Chair: Michael P Mozzoni (Learning Services NeuroBehavioral Institute of Colorado)
MICHAEL P MOZZONI (Learning Services NeuroBehavioral Institute of Col)
LINDSAY VEIT (Learning Services of Raleigh/Durham NC)
Abstract: These series of papers will cover issues involving key points in working with persons with acquired brain injuries (ABI), data collection, and display systems. The first paper will highlight key issues in working with adults with brain injury including the unique set of issues with programming, development of care plans, and staff training. The presentation of brain injury varies vastly from individual to individual. Educating staff members on brain injury and the different ways it may present in adults and increases the understanding of each individual will be discussed. The second paper will focus on data systems. The lack of an efficient data analysis program can adversely impact clients and all consumers of the data (behavior analysts, behavior specialists, clinicians, case managers, guardians, etc.).

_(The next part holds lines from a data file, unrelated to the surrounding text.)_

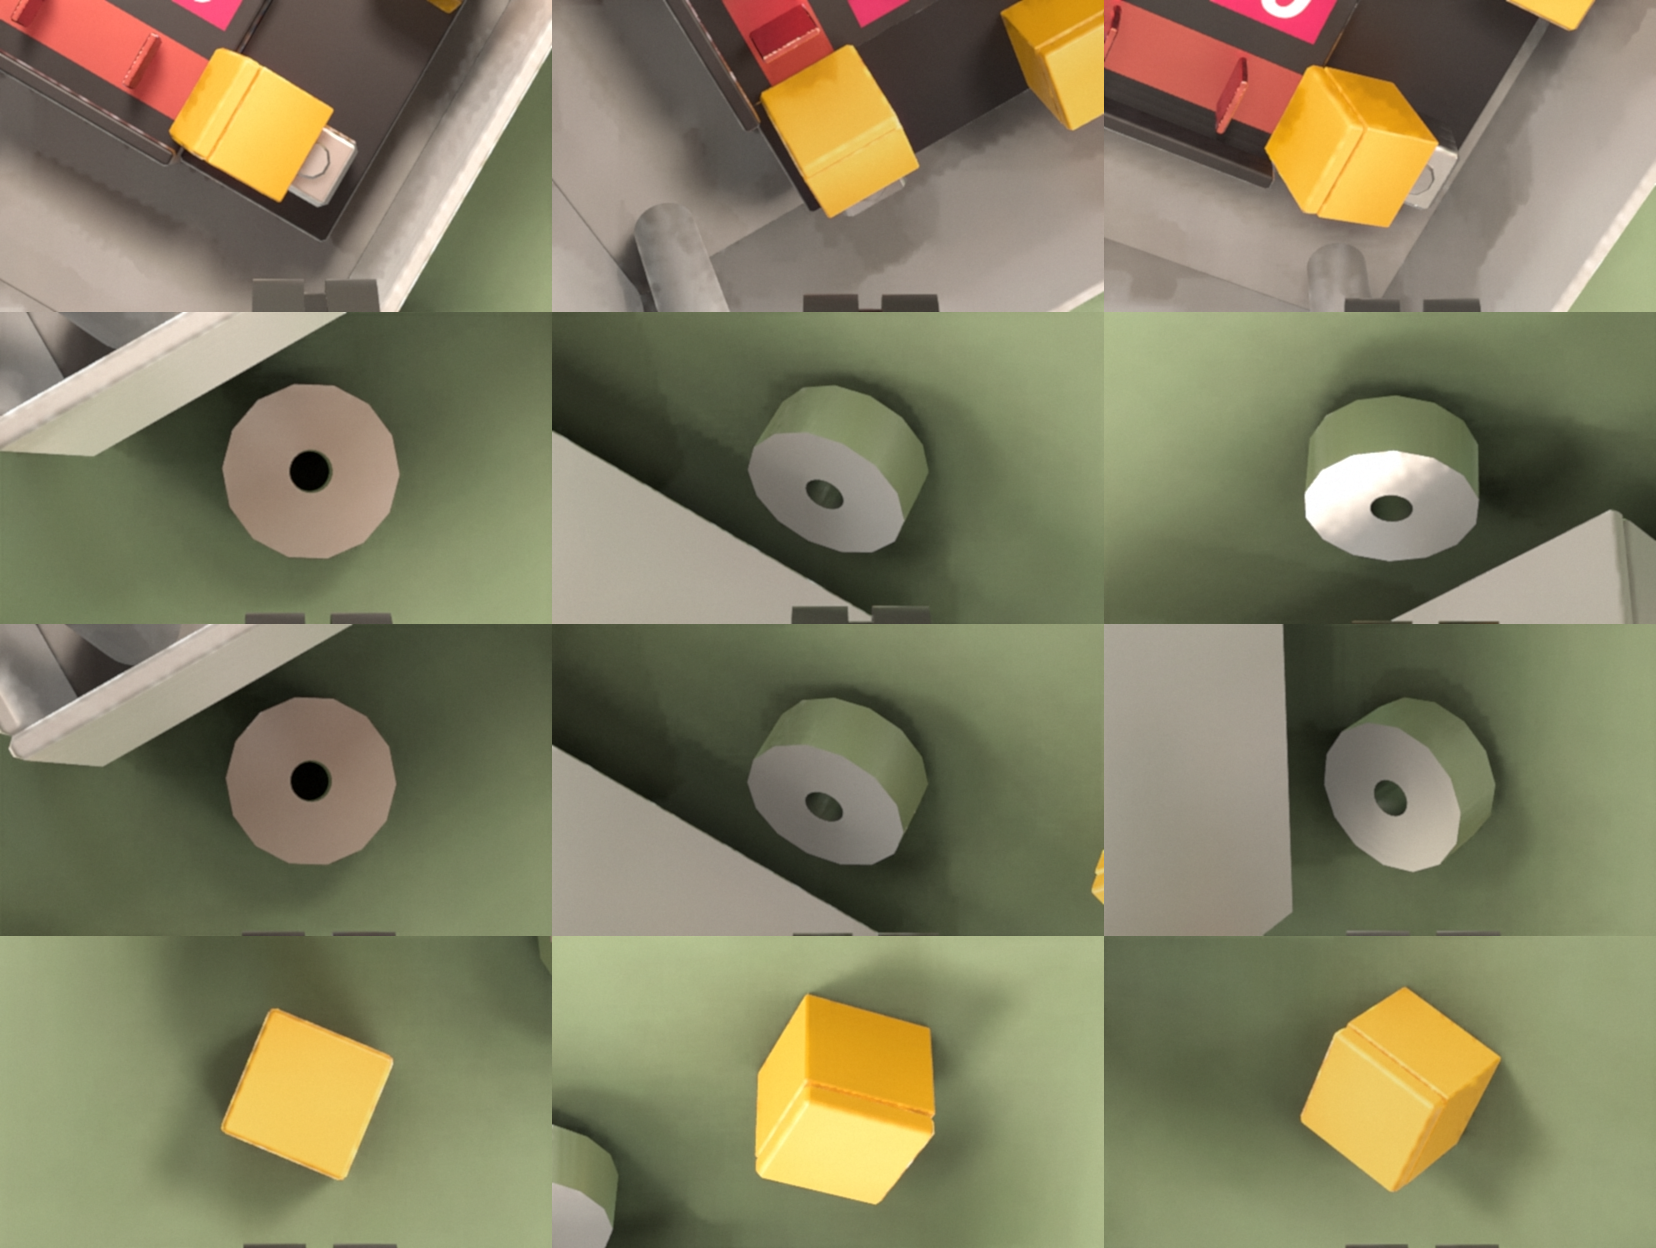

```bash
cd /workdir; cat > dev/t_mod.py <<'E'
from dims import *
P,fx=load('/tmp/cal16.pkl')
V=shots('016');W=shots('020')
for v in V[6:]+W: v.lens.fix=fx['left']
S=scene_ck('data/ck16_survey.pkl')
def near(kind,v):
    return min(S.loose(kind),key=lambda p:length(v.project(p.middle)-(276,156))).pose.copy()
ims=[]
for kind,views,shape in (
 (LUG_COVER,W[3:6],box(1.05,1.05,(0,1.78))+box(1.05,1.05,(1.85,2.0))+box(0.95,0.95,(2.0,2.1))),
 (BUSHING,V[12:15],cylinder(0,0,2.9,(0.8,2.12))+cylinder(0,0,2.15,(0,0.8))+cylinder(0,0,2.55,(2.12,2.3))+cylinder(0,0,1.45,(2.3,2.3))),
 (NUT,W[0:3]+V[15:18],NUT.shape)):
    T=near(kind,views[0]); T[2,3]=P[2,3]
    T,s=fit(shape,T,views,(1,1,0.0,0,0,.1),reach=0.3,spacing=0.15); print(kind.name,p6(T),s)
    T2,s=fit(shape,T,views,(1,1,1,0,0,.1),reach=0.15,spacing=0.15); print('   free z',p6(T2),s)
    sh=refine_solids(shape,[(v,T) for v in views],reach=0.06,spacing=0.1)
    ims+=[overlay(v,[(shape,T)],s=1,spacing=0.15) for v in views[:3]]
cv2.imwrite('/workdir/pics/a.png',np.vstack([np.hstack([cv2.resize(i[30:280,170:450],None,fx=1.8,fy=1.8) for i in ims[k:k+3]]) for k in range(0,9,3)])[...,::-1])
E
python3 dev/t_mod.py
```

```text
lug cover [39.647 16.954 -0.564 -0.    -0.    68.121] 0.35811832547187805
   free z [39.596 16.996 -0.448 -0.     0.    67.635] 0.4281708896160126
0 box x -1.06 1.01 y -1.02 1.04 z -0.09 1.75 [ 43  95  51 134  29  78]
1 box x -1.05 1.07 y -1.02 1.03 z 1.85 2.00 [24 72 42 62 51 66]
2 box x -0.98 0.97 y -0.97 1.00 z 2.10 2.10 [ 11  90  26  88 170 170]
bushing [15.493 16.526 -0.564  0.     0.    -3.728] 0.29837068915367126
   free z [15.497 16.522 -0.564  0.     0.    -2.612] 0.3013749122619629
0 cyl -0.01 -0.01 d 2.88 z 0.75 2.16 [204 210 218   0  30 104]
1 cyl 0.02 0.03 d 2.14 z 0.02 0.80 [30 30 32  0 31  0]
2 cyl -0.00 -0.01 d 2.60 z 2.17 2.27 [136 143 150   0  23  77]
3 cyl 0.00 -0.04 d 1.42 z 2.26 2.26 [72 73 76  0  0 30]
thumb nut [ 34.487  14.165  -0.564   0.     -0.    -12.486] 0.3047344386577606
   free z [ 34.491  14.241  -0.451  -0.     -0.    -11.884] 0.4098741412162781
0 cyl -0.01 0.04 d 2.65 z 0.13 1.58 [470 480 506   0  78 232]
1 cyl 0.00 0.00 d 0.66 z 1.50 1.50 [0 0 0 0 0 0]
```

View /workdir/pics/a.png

Thus, a data analysis program that is both efficient and user-friendly is critical to the time management of behavior analysts. A data analysis program will be presented that can speed analysis and data entry. The third paper will focus on issues involved with graphing data. Behavior analysts use data in order to make evidence-based treatment decisions. This presentation will demonstrate several ways to graph data in order to derive the most useful information. Both behavioral deceleration and acquisition graphs will be discussed. Data sets will be graphed in different ways to demonstrate utility of visual presentation. Time and frequency, cumulative frequency, averaging, and log and celeration graphing displays will be discussed.